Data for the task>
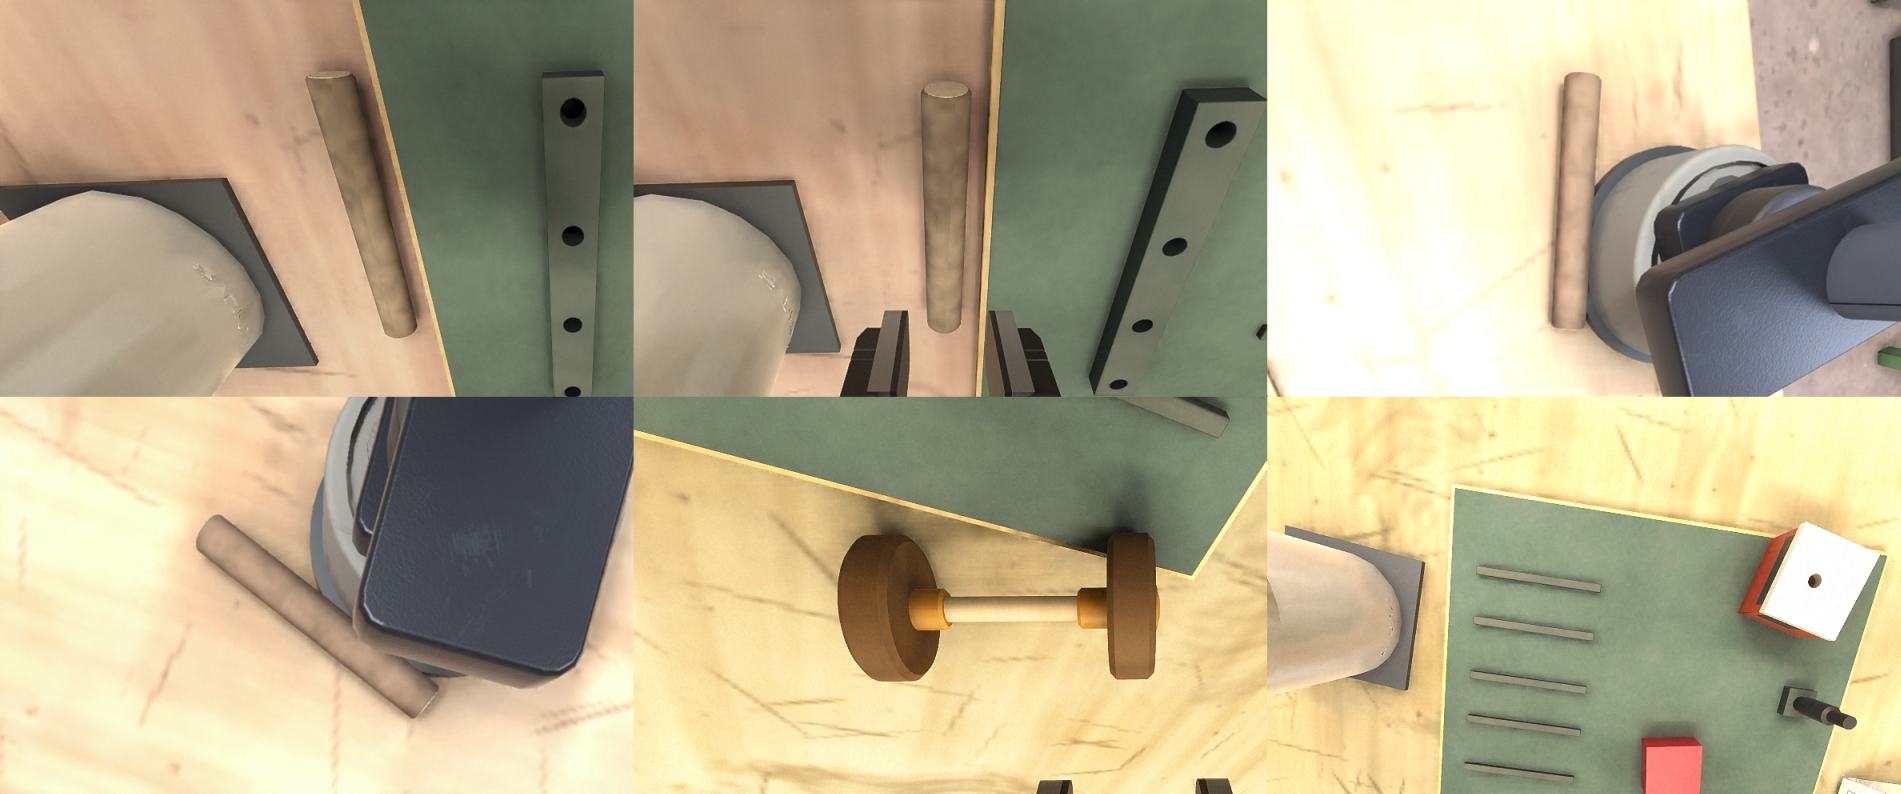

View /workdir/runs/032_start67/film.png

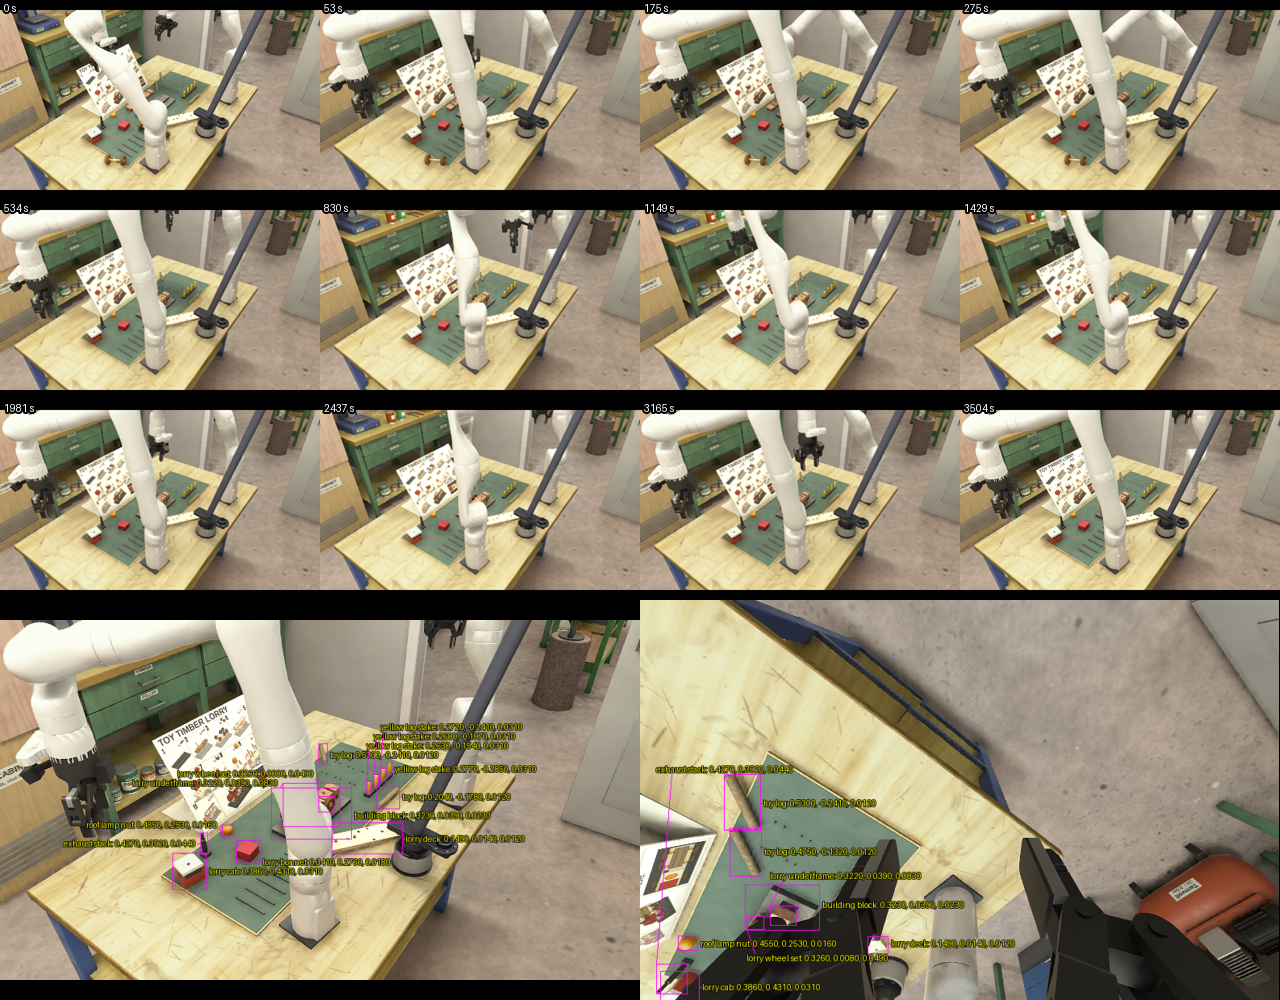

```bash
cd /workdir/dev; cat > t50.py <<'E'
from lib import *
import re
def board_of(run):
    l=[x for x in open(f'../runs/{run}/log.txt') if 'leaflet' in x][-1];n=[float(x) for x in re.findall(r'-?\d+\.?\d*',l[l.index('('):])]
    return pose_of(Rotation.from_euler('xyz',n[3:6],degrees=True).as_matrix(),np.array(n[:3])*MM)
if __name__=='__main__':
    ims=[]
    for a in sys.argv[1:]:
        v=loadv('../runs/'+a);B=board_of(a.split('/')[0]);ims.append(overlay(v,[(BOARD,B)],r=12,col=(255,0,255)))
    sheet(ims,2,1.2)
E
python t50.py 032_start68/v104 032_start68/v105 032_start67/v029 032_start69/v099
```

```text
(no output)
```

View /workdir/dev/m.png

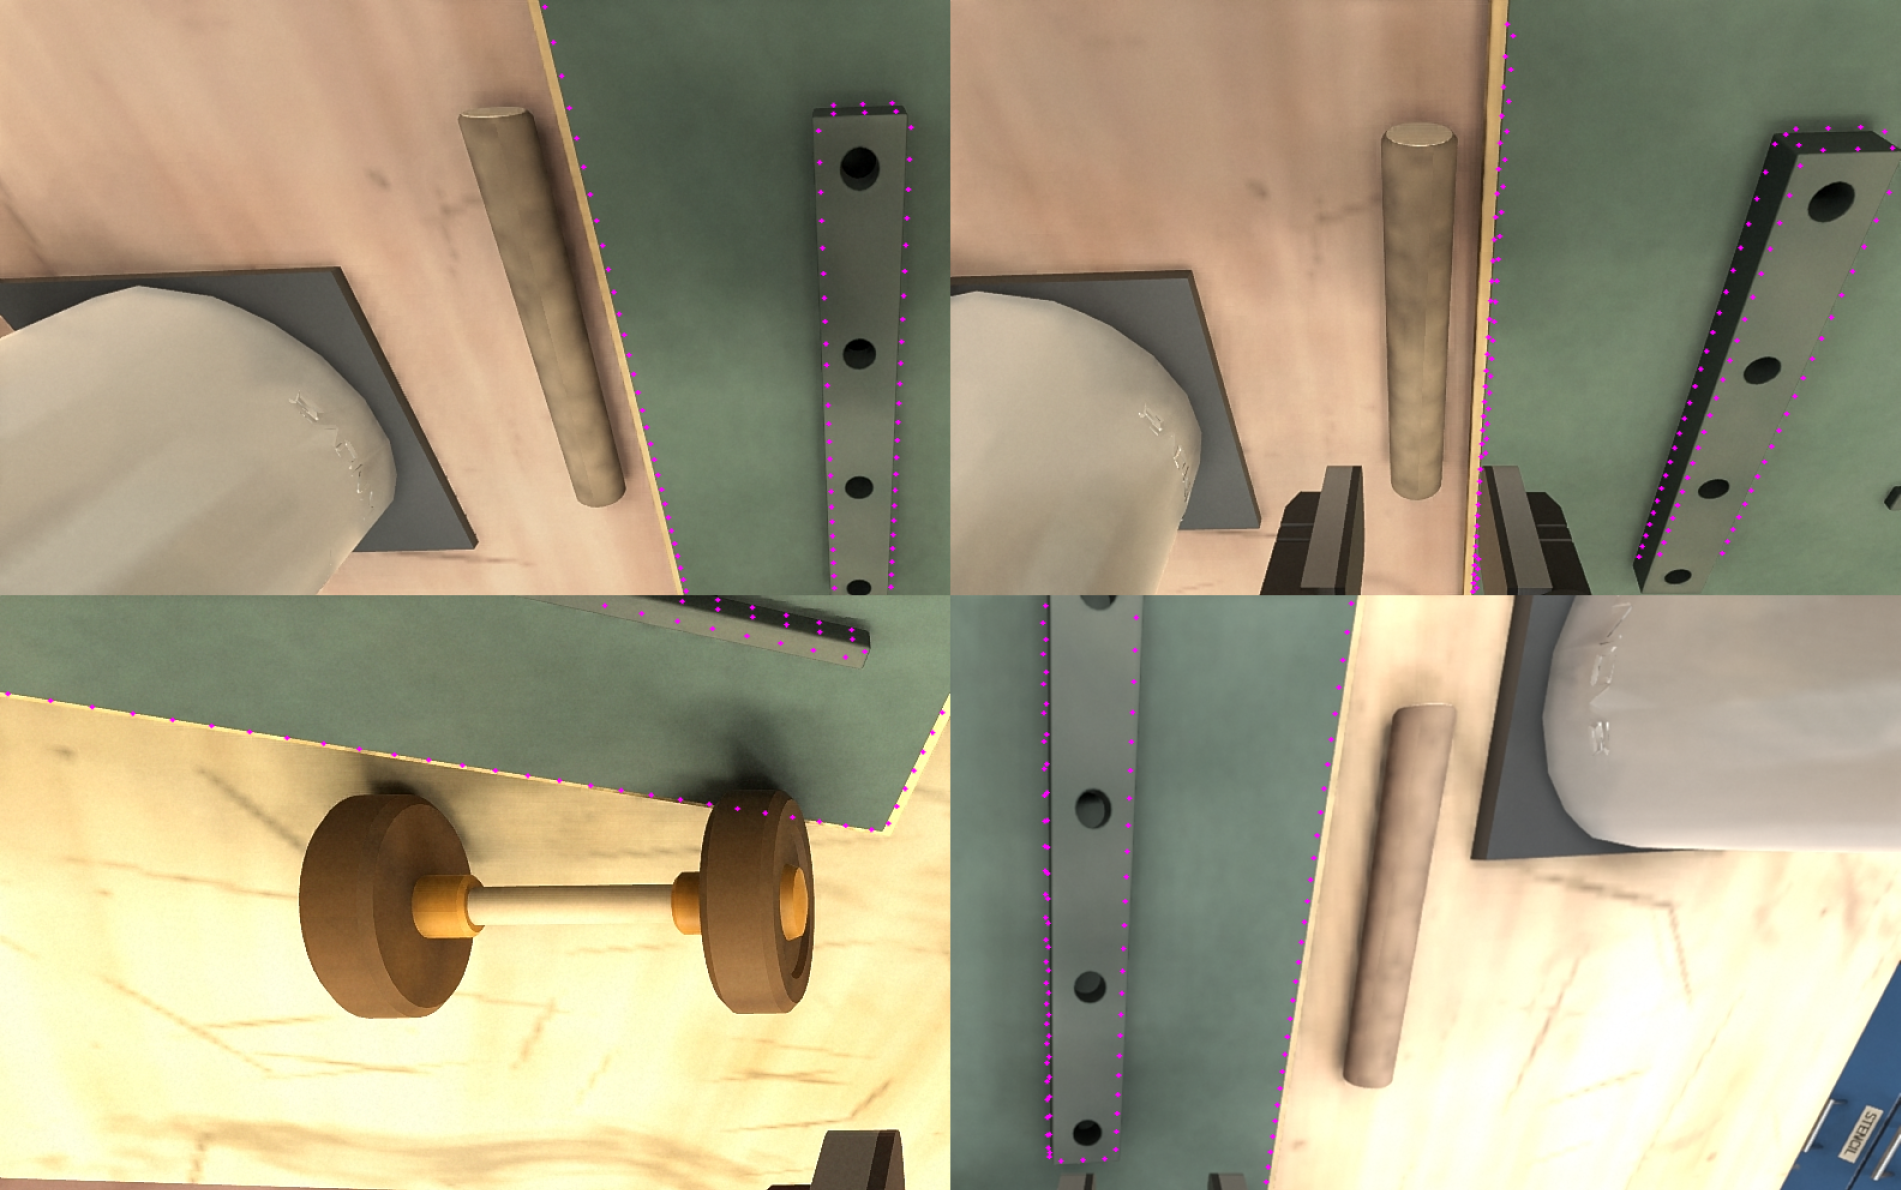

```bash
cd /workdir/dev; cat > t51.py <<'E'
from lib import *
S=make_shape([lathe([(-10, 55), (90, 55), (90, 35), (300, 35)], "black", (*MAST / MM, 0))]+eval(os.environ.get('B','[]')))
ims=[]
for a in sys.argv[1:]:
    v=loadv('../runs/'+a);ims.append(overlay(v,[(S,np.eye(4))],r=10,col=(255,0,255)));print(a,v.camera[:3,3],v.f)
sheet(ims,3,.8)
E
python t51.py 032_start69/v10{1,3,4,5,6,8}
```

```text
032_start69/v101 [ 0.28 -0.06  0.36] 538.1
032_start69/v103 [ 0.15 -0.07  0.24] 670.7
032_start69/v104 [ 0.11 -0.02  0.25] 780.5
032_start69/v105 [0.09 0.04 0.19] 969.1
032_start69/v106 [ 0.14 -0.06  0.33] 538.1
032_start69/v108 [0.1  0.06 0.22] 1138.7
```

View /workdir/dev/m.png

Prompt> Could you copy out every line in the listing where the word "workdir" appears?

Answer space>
View /workdir/runs/032_start67/film.png
cd /workdir/dev; cat > t50.py <<'E'
View /workdir/dev/m.png
cd /workdir/dev; cat > t51.py <<'E'
View /workdir/dev/m.png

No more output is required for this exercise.